Alleging that all the previous hartals called by the PFI had ended in riots, BJP state chief K Surendran said the state authorities should be ready to ensure adequate security for people’s life and property.
Several Muslim organisations appealed to the youth from the community to remain patient on the action taken by the law enforcement agencies against the PFI.
The organisations said they have faith in the judicial system, law and Constitution of the country, according to a tweet in Hindi by the Muslim Students’ Organisation of India (MSO), an apex students and youths body of Muslims working on promotion of Sufism and inclusive India.
Congress leader Rahul Gandhi, who is on a ‘Bharat-Jodo’ yatra, said “all forms of communalism regardless where they come from should be combated.”
“There should be zero tolerance towards communalism and it should be combated,” Gandhi said when asked by reporters in Kochi for his reaction to the raids.

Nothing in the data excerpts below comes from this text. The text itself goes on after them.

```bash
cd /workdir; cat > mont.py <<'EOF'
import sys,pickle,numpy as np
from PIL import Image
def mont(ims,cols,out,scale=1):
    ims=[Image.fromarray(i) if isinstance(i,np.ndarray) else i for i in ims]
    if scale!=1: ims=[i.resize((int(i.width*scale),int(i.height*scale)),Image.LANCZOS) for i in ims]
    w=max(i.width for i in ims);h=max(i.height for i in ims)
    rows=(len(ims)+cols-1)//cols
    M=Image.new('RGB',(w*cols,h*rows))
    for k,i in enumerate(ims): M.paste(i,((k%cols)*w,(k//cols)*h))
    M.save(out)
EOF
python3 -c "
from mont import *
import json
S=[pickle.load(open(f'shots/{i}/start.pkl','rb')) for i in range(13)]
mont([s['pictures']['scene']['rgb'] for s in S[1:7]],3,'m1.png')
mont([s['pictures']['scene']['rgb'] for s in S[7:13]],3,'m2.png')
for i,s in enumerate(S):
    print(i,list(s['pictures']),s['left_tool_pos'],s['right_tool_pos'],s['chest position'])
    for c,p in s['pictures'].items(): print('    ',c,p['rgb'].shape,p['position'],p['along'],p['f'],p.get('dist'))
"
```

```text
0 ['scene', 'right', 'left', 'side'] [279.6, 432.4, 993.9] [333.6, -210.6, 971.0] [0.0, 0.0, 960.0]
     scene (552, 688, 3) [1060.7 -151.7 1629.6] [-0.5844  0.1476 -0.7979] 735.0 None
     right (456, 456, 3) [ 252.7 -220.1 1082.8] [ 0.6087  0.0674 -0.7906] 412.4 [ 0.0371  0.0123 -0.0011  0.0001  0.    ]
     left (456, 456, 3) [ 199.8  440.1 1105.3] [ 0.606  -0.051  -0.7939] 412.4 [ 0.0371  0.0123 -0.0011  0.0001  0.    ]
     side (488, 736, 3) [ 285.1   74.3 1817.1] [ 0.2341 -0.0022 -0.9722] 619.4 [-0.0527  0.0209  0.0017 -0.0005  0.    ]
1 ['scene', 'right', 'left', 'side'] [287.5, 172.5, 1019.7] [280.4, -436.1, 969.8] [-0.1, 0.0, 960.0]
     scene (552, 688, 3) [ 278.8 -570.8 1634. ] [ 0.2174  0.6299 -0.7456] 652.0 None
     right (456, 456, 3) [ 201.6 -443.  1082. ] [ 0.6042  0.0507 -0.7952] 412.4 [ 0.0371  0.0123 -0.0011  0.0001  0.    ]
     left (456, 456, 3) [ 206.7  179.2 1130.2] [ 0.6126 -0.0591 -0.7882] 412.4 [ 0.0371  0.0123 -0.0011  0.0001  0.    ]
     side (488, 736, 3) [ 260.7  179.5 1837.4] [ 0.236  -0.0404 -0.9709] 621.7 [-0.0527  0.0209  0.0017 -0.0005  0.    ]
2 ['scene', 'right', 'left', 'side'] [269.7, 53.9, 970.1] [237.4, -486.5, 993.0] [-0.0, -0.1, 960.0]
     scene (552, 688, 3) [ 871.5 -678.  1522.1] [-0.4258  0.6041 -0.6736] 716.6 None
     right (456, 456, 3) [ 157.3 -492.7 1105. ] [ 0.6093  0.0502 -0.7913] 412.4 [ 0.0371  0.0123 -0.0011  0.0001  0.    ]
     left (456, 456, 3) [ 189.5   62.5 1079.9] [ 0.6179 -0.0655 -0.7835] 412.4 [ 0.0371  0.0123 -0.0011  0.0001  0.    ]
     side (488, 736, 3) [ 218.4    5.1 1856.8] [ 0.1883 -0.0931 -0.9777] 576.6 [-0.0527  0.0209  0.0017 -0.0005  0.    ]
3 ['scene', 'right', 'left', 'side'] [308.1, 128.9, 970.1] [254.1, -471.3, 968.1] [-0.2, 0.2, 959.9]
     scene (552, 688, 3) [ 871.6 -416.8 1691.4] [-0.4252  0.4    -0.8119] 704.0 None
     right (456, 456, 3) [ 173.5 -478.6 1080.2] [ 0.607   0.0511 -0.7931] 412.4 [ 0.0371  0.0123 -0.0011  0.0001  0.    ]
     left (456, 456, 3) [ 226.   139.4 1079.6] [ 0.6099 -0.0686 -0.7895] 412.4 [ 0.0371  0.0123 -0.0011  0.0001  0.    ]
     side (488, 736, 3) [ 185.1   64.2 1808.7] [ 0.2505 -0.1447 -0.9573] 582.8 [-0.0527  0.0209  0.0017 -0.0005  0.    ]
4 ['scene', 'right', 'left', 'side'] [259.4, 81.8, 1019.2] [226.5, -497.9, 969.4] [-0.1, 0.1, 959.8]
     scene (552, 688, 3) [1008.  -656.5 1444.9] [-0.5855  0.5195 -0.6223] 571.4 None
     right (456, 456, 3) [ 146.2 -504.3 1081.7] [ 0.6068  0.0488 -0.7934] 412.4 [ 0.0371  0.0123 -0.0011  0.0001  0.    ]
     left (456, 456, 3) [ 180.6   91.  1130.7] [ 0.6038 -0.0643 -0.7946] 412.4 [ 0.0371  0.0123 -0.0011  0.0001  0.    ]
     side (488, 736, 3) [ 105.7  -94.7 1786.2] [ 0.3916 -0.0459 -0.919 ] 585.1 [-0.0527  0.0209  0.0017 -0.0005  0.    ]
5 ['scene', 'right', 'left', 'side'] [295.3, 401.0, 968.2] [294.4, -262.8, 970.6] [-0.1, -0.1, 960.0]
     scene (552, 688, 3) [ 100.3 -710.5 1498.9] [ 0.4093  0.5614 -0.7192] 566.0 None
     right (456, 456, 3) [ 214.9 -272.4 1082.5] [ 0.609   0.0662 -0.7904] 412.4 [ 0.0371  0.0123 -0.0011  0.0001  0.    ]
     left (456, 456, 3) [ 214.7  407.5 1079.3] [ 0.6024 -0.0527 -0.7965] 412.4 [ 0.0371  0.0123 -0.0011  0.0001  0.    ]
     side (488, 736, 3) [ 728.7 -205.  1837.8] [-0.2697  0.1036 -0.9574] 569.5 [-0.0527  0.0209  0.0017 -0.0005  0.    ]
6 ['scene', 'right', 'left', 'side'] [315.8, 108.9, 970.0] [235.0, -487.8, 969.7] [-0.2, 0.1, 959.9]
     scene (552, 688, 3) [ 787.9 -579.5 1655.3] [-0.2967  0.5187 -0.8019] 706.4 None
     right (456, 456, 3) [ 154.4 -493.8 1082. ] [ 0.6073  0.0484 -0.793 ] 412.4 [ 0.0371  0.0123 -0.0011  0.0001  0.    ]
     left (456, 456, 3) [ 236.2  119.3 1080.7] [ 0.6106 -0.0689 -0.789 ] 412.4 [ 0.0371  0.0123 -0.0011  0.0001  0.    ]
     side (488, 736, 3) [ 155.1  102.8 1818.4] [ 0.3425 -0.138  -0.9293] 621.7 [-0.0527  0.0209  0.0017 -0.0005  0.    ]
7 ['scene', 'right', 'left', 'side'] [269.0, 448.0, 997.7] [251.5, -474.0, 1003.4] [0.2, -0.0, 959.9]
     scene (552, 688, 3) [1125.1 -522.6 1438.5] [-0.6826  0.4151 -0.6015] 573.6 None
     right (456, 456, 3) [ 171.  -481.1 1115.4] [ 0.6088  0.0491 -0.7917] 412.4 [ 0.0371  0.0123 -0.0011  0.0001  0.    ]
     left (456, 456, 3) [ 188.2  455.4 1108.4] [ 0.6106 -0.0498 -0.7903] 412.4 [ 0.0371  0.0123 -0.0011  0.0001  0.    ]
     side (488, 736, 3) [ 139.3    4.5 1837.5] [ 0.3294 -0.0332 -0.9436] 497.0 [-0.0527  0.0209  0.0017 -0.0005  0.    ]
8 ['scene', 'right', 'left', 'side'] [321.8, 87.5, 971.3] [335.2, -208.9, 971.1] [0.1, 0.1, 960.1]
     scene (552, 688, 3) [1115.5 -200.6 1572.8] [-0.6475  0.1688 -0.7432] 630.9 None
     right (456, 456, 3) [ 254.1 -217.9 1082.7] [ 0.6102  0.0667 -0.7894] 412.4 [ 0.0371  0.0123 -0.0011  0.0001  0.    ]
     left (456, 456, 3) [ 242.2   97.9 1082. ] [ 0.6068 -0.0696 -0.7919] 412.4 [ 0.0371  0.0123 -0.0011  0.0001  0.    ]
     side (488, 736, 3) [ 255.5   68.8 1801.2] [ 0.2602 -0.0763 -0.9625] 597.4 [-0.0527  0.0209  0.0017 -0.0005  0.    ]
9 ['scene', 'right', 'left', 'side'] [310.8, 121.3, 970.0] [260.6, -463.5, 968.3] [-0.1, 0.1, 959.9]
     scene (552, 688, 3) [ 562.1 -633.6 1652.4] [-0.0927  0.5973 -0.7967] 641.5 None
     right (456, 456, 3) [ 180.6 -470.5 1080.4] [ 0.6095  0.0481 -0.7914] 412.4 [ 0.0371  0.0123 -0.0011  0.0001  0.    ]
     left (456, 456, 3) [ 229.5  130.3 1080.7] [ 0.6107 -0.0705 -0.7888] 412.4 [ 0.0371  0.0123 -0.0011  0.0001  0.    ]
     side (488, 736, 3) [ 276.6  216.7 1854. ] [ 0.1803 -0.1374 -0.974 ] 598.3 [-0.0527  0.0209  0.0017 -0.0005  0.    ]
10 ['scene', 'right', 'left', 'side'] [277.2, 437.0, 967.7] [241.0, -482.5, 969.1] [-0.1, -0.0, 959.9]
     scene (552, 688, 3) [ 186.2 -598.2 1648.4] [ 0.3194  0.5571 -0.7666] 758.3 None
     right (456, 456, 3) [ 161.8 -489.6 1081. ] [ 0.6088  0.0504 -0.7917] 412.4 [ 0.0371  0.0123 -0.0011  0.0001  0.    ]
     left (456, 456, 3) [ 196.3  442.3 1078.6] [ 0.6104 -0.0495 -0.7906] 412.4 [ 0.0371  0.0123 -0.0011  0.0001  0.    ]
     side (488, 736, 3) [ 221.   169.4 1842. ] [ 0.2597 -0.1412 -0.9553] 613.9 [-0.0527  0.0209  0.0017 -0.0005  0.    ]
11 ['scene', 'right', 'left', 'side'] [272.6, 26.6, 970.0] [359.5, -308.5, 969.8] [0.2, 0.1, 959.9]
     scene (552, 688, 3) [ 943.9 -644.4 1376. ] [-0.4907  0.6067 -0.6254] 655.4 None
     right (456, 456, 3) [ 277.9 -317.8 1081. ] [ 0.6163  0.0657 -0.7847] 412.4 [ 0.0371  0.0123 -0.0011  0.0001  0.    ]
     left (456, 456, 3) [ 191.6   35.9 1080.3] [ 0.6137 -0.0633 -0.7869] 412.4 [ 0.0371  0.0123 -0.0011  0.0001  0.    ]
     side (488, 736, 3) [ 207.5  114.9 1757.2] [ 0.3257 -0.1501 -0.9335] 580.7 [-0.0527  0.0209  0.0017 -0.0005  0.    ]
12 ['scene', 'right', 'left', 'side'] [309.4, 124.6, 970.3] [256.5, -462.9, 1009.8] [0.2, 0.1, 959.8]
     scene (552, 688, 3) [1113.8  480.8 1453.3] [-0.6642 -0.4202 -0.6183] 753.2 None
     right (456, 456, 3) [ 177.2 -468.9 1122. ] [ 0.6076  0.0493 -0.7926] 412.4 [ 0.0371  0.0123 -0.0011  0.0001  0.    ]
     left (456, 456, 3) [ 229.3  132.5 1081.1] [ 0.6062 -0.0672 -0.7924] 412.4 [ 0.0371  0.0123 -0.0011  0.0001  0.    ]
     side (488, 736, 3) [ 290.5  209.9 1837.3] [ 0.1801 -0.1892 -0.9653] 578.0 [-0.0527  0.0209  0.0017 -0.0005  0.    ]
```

The ED has been investigating the PFI’s alleged “financial links” in connection with charges of fuelling the anti-Citizenship (Amendment) Act protests in the country, the 2020 Delhi riots, alleged conspiracy in Hathras in Uttar Pradesh over alleged gang-rape and death of a Dalit woman, and a few other incidents.
The probe agency has filed two charge sheets against the PFI and its office-bearers before a special PMLA court in Lucknow.
In February last year, the ED filed its first charge sheet against the PFI and its student-wing Campus Front of India (CFI) on money laundering charges, claiming its members wanted to “incite communal riots and spread terror” in the aftermath of the 2020 Hathras gang rape case.
Those named in the charge sheet included K A Rauf Sherif, national general secretary of CFI and a member of PFI; Atikur Rahman, national treasurer of CFI; Masud Ahmed, Delhi-based general secretary of CFI; journalist “associated with PFI” Siddique Kappan; and Mohammed Alam, another CFI/PFI member.
In the second charge sheet filed this year, the ED had claimed that a hotel based in the UAE “served” as a money laundering front for the PFI.
In Maharashtra, the Anti-Terrorism Squad (ATS) arrested 20 activists of the PFI during the raids conducted in Mumbai, Navi Mumbai, Thane, Aurangabad, Pune, Kolhapur, Beed, Parbhani, Nanded, Malegaon (in Nashik district) and Jalgaon, an official said.
The ATS has registered four offences in Mumbai, Nashik, Aurangabad and Nanded under various Indian Penal Code Sections including 153-A (wantonly giving provocation with intent to cause riots), 121A (conspiring to commit certain offences against the State) and 120B (criminal conspiracy), and provisions of the stringent Unlawful Activities (Prevention) Act (UAPA), he said.
Simultaneous raids were conducted by the NIA in more than a dozen locations in Bengaluru, Mangaluru in Dakshina Kannada district, Kalaburagi, and Sirsi in Uttara Kannada district, official sources said.
As the offices were being raided, many Muslim youth gathered and raised ‘NIA go back’ slogans at some places.
They also tried to hinder the raids at some locations, but the police thwarted their attempt by taking them into preventive custody.
Police sources said the NIA team seized documents, literature, computers, laptops and phones as well.